Effects of Matrix Metalloproteinases on the Performance of Platelet Fibrin Gel Spiked With Cardiac Stem Cells in Heart Repair

Abstract

Abstract Stem cells and biomaterials have been studied for therapeutic cardiac repair. Previous studies have shown the beneficial effects of platelet fibrin gel and cardiac stem cells when cotransplanted into rodent hearts with myocardial infarction (MI). We hypothesized that matrix metalloproteinases (MMPs) play an important role in such protection. Thus, the present study is designed to elucidate the effects of MMP inhibition on the therapeutic benefits of intramyocardial injection of platelet fibrin gel spiked with cardiac stem cells (cell-gel) in a rat model of acute MI. In vitro, broad-spectrum MMP inhibitor GM6001 undermines cell spreading and cardiomyocyte contraction.

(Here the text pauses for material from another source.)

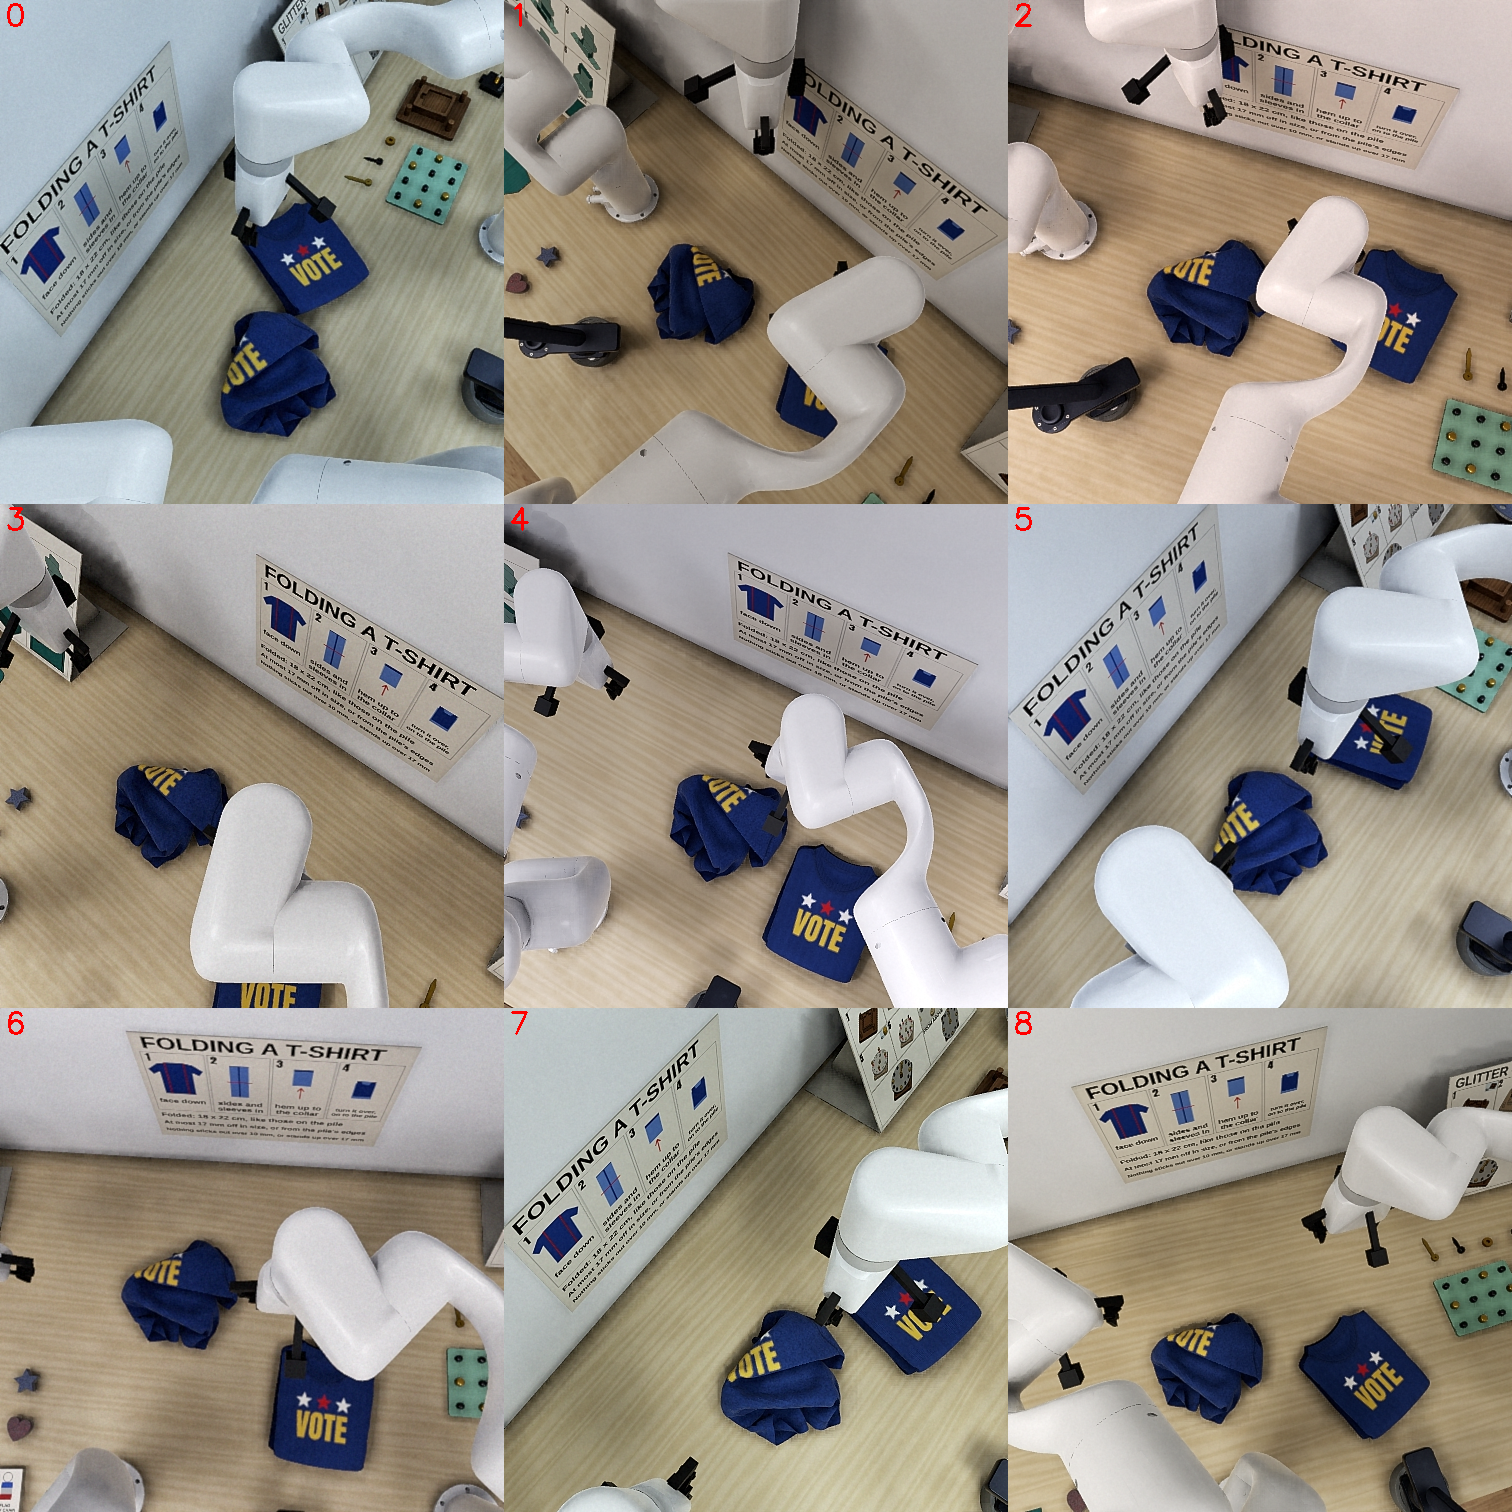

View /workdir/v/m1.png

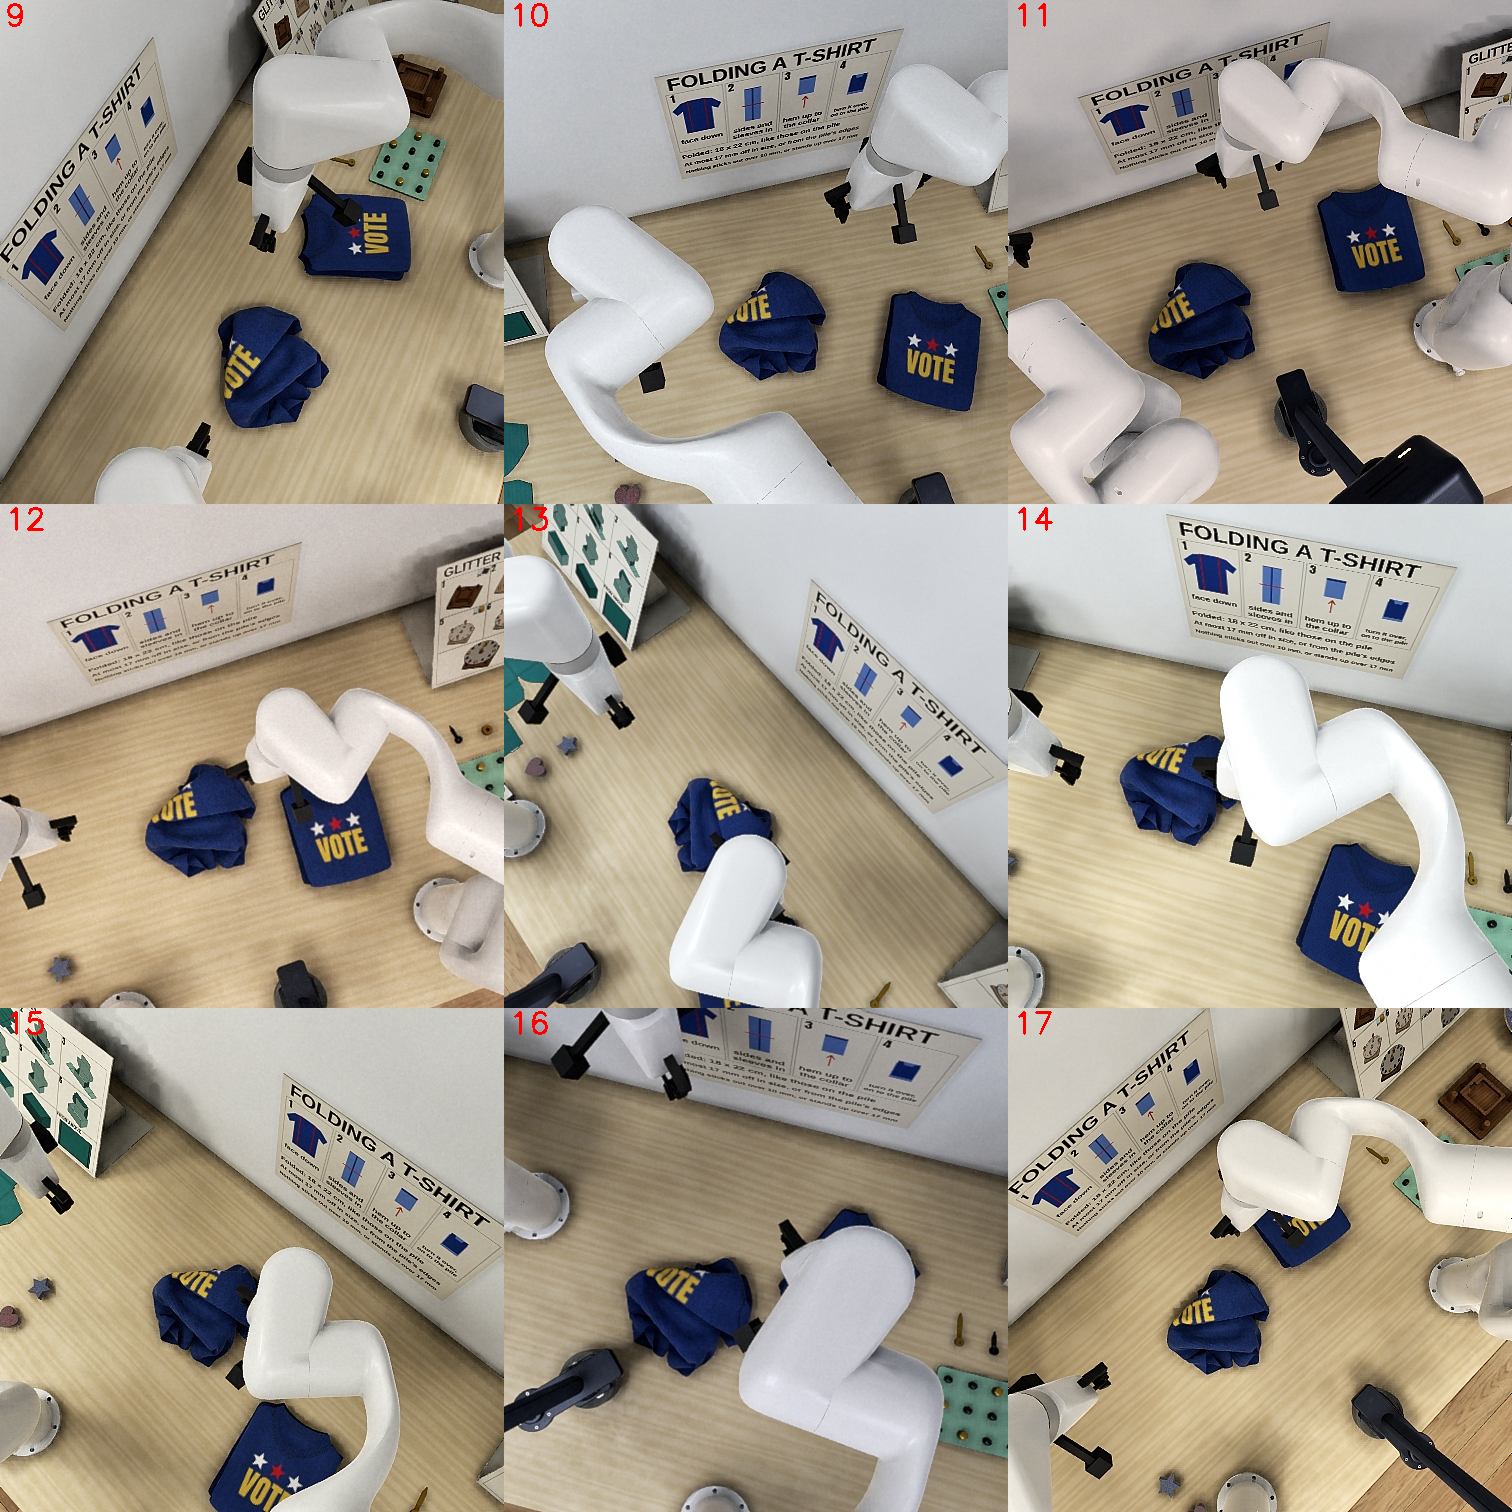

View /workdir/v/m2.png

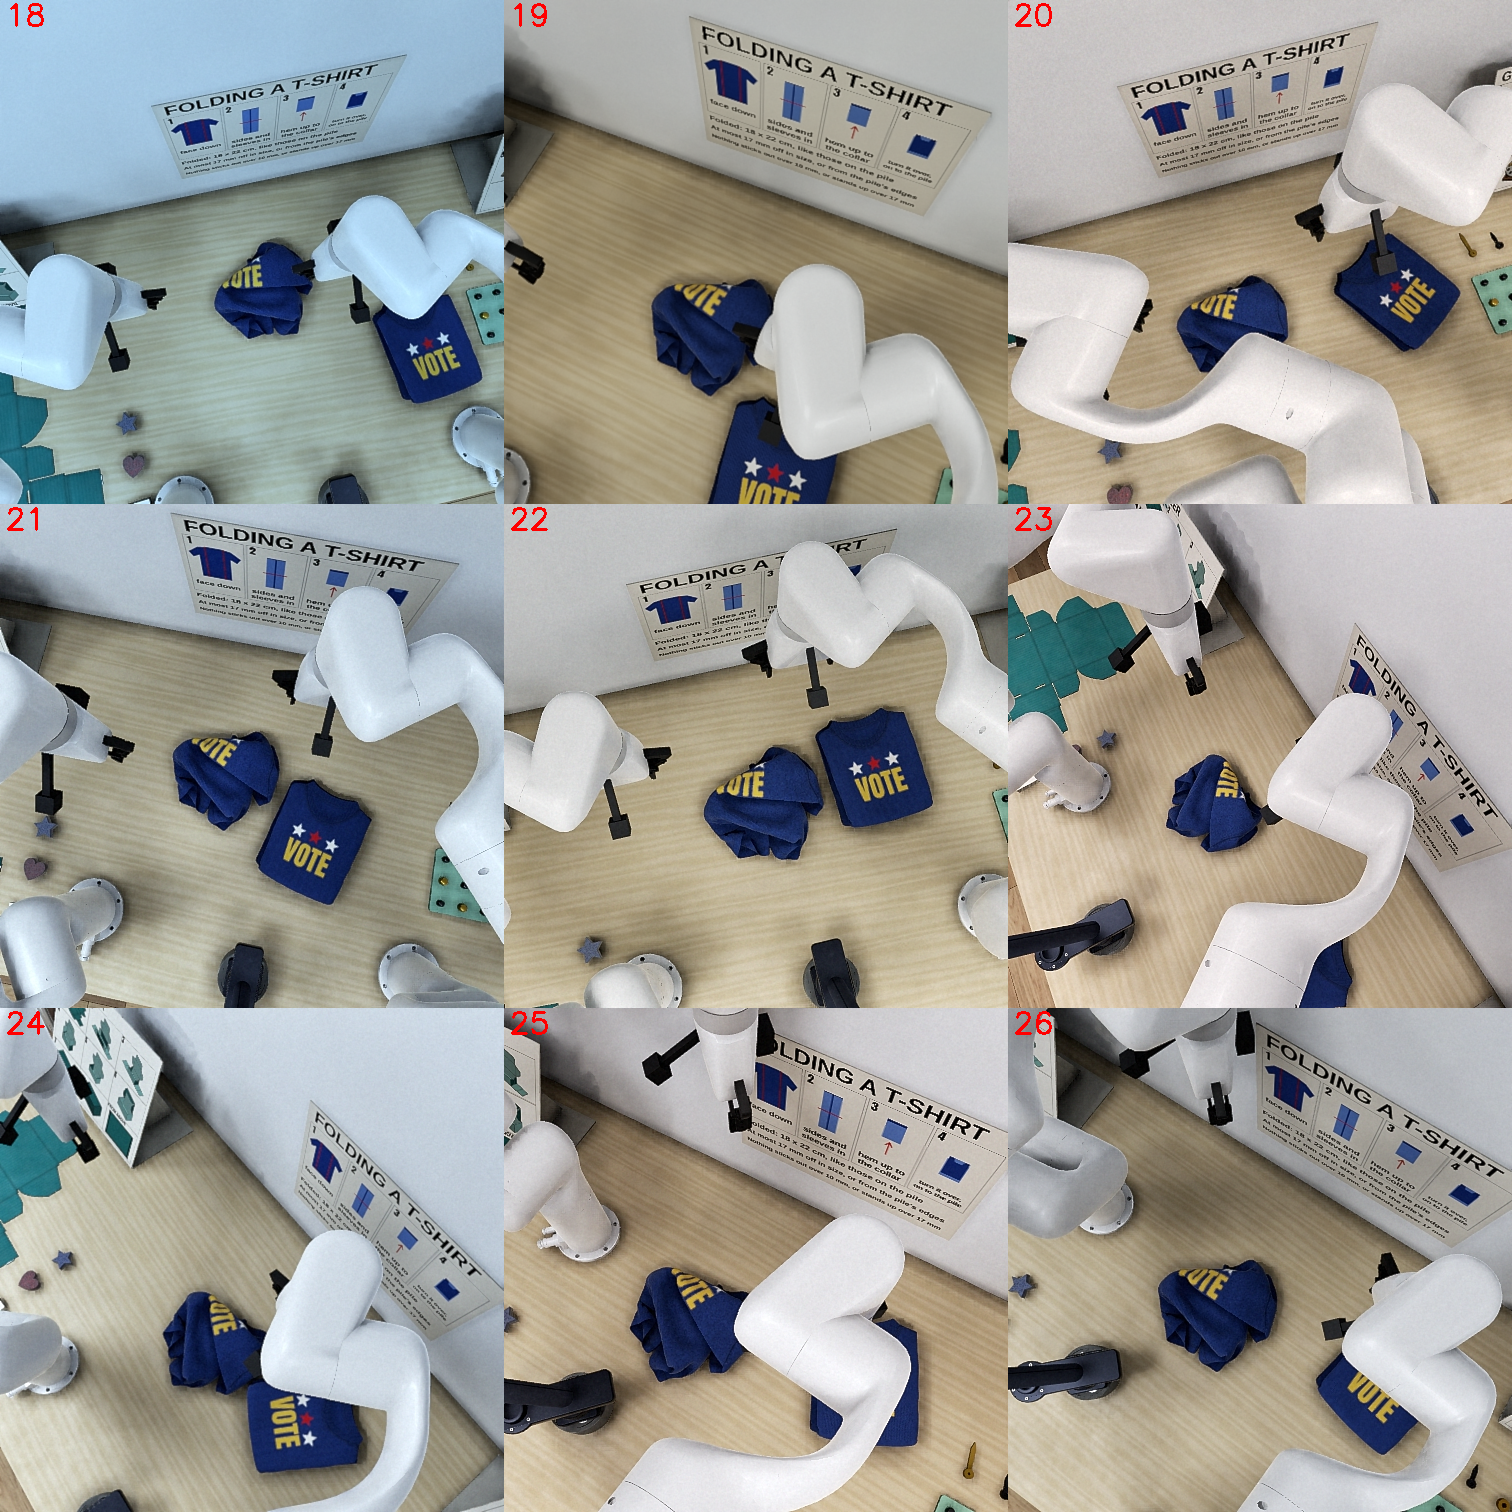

In a syngeneic rat model of myocardial infarction, MMP inhibition blunted the recruitment of endogenous cardiovascular cells into the injected biomaterials, therefore hindering de novo angiogenesis and cardiomyogenesis. Echocardiography and histology 3 weeks after treatment revealed that metalloproteinase inhibition diminished the functional and structural benefits of cell-gel in treating MI. Reduction of host angiogenesis, cardiomyocyte cycling, and MMP-2 activities was evident in animals treated with GM6001. Our findings suggest that MMPs play a critical role in the therapeutic benefits of platelet fibrin gel spiked with cardiac stem cells for treating MI. Significance In this study, the effects of matrix metalloproteinase inhibition on the performance of platelet gel spiked with cardiac stem cells (cell-gel) for heart regeneration are explored. The results demonstrate that matrix metalloproteinases are required for cell-gel to exert its benefits in cardiac repair. Inhibition of matrix metalloproteinases reduces cell engraftment, host angiogenesis, and recruitment of endogenous cardiovascular cells in rats with heart attack.